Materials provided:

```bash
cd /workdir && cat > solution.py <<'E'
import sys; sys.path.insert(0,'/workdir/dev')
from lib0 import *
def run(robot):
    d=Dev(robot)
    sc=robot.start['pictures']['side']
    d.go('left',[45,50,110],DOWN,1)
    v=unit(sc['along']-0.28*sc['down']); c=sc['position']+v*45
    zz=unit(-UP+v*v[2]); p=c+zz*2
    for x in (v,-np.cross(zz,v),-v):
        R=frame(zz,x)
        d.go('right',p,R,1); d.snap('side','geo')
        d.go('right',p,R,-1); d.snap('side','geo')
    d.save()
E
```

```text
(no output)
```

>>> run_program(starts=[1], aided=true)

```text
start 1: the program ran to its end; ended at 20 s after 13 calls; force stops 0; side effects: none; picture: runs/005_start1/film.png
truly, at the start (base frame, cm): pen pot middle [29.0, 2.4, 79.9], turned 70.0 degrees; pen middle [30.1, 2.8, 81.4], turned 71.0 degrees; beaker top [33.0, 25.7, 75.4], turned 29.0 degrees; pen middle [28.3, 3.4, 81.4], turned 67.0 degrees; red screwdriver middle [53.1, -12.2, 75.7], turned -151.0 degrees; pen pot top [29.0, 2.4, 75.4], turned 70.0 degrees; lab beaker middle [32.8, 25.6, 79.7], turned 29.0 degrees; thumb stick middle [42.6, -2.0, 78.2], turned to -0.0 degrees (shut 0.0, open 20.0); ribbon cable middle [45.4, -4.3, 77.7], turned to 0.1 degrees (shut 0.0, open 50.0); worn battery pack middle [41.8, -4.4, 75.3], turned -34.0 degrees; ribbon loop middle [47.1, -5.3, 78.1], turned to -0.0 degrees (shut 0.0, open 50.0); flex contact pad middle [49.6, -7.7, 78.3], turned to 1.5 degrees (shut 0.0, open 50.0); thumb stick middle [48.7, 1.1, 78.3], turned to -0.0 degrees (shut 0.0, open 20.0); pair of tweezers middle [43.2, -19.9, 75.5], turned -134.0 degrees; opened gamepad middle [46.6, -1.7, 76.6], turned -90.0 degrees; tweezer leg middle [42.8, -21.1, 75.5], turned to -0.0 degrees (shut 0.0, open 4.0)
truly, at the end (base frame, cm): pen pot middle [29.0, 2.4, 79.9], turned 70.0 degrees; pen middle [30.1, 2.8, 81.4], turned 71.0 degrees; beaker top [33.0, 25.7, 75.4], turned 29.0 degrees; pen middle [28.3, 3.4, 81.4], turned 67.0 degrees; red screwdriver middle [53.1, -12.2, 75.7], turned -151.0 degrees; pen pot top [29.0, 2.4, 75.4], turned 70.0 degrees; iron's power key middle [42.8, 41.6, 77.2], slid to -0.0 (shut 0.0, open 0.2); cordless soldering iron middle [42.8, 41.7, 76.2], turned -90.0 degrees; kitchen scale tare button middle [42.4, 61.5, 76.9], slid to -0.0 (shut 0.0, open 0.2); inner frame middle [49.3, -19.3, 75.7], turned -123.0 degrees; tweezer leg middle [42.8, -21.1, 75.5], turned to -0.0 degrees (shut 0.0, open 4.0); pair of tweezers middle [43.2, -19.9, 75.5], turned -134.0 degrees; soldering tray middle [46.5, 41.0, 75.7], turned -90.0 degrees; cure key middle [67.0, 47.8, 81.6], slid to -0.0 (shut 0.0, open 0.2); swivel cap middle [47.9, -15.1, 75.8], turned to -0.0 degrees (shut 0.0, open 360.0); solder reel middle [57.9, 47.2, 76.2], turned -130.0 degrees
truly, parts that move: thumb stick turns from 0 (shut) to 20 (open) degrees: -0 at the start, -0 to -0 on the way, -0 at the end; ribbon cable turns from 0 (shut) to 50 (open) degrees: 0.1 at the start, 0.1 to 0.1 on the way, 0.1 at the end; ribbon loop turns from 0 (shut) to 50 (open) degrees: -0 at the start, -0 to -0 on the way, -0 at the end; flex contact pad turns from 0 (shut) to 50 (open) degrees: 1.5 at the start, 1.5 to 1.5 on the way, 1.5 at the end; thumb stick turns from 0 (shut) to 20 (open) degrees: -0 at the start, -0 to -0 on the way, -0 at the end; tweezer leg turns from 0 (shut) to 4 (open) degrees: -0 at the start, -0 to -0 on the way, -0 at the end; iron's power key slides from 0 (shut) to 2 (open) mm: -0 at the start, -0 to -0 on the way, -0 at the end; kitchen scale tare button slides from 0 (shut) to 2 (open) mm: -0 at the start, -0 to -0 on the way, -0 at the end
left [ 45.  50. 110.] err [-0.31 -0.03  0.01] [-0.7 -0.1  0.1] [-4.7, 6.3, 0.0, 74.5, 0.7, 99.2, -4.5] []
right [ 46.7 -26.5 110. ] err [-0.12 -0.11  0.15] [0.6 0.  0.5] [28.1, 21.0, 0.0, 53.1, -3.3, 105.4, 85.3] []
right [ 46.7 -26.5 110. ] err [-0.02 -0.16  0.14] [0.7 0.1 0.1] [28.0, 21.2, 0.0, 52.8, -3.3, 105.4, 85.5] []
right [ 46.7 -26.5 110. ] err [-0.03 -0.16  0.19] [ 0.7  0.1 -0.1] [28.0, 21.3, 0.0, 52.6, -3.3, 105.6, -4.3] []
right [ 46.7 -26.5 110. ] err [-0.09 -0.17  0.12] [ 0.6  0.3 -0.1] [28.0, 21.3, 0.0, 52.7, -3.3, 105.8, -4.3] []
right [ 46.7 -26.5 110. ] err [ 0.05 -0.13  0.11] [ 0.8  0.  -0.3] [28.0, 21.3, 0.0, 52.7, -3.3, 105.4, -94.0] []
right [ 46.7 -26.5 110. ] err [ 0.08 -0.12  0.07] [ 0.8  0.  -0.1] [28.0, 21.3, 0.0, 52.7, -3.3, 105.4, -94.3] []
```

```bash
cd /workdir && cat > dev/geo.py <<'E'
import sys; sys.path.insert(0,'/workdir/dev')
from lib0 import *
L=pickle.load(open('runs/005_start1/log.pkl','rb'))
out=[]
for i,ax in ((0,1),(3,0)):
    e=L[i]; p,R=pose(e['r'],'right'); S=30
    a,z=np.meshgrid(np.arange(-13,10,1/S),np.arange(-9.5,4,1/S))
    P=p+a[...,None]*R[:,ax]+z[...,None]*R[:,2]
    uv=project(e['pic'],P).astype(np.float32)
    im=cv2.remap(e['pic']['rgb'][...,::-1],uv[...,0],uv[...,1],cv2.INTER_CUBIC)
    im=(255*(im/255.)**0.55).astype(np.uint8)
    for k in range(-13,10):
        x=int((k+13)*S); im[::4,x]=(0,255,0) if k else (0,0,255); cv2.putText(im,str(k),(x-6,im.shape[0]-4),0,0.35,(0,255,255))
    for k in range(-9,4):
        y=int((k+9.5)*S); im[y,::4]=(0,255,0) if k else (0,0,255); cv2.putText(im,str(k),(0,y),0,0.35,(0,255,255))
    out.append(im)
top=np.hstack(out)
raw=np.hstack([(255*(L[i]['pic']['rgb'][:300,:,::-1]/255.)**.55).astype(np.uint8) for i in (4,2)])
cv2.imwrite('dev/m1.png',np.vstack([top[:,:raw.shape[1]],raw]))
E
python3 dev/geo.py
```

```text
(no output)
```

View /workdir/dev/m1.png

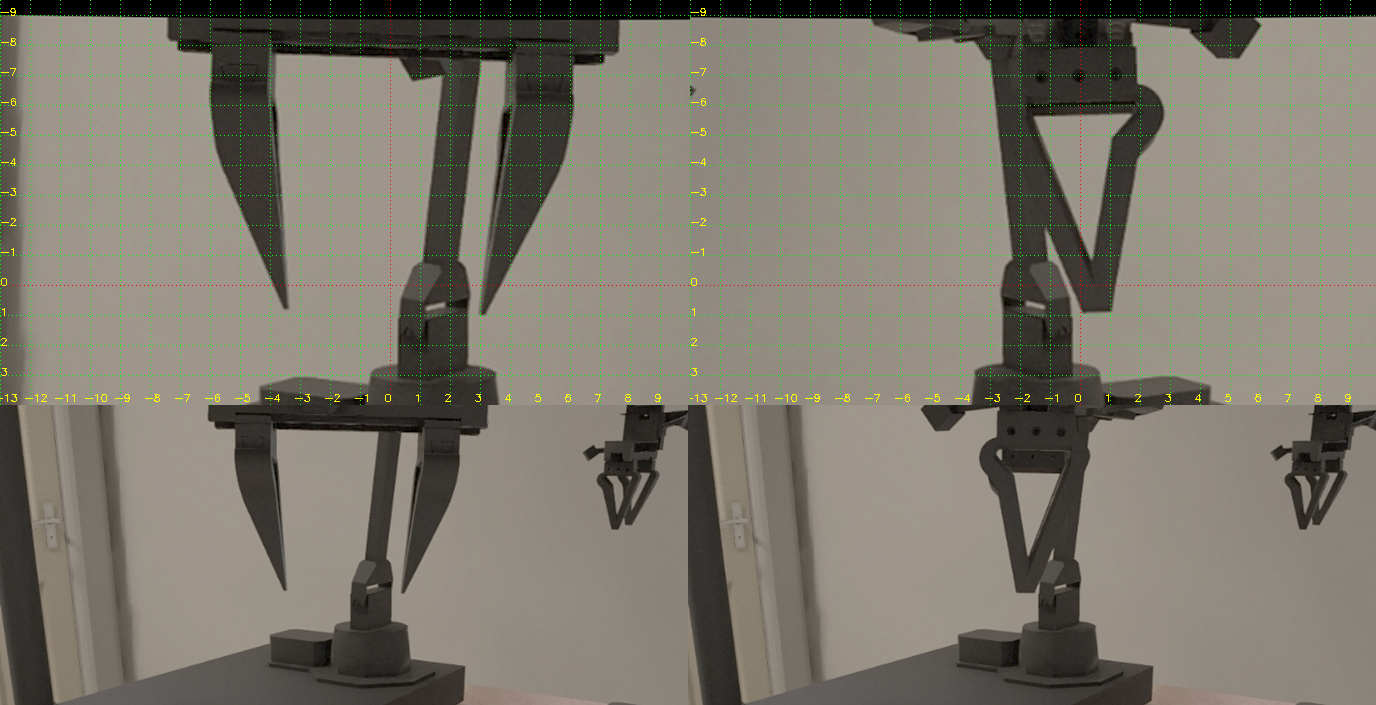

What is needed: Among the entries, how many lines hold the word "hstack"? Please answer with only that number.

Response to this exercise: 2